Что самое интересное, болезненный облик полностью соответствует внутренней человеческой правде нашего персонажа, и не его вина, что общество устроено так, что короли прислуживают холопам. Наш герой вынужден жить в вымышленной реальности, в которой больше правды, чем в настоящей. Вот только лечиться приходится тоже по-настоящему, в самом обычном сумасшедшем доме. И странным образом медсестра напоминает ту самую девушку, в которую он был влюблен, и которая теперь отвечает ему взаимность. Жалеет его — и все же лечит так же жестоко, как положено лечить сумасшедших.
В спектакле много тонких ходов и психологических прорывов, светящееся пространство смещает границы возможного и допустимого, а метафорический строй прозрачен и доступен для восприятия. Песенно-танцевальный ряд создает дополнительные краски в раскрытии образов, новые герои поют новые песни, адекватные времени и полностью соответствующие духу великого русского мистика и гуманиста. Благодаря художнику-постановщику Василисе Кутузовой и хореографу Екатерине Сахно сценическая версия Гоголя обретает новые средства выразительности, по силе и глубине не уступающие литературному первоисточнику.
Отдельно хочется отметить великолепную игру актеров, которым дал раскрыться блестящий режиссерский талант Бессергеневой: безжалостно-энергичный напор Собаки (Егор Попов), бессердечная заботливость Софи (Виктория Кизко), беспомощное безразличие Матери (Ирина Рудницкая), звериная жесткость Начальника-Врача (Денис Лукин) попадают в самую точку идеально выверенного насилия.
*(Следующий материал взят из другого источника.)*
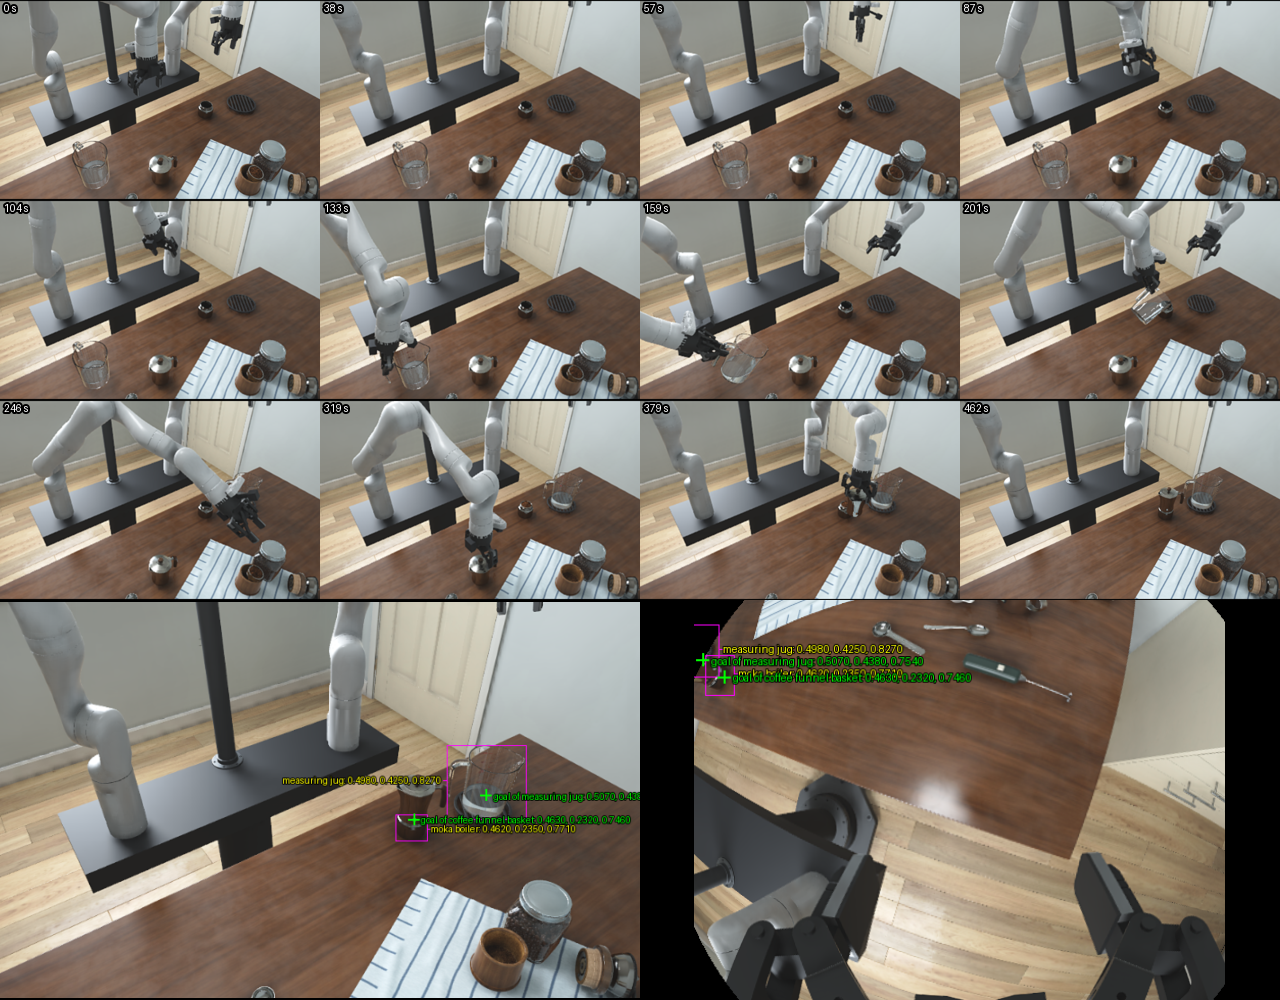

Игра Евгения Пуцыло достигает самых неожиданных высот. Актер выходит на уровень высокой трагедии, глубокой и неисчерпаемой, как внутренний мир его героя. Евгений Пуцыло проживает на сцене несколько жизней, ярких и острых по накалу страстей и невиданной силе чувств, которую ему удается выразить мимикой, жестом и интонацией, долгим протяжным взглядом, в котором утопают боль и страдание. Загнанный уродец, непризнанный влюбленный, поэтический мечтатель, трагически беспомощный ребенок, открытый всем ветрам Вселенной, философ-пессимист, удрученный безвыходностью существования, наивный дурачок, бессмысленно повторяющий «позитивные» речевки, величественный король Испании, опустошенный, истерзанный неисцелимый больной, взывающий о простой человеческой помощи, и, наконец, трагический Лунный Рыцарь, не устающий кого-то спасать, - весь этот немыслимый спектр эмоций несет один-единственный актер, имеющий счастливое, многогранное дарование.
Спектакль сражает точным попаданием в нерв и боль нашей относительно благополучной эпохи. За вымученным позитивом встают трагические противоречия нашего времени, безжалостного и беспощадного. Наша Земля не нуждается в благородных рыцарях. Они всем мешают и, пожалуй, им лучше отправиться на Луну. Или в иное безопасное место. Но станет ли лучше земле, если их всех уволят, запихнут в психушки, заткнут им рты, выключат из общественного благополучия? - вот в чем вопрос. И вопрос этот риторический.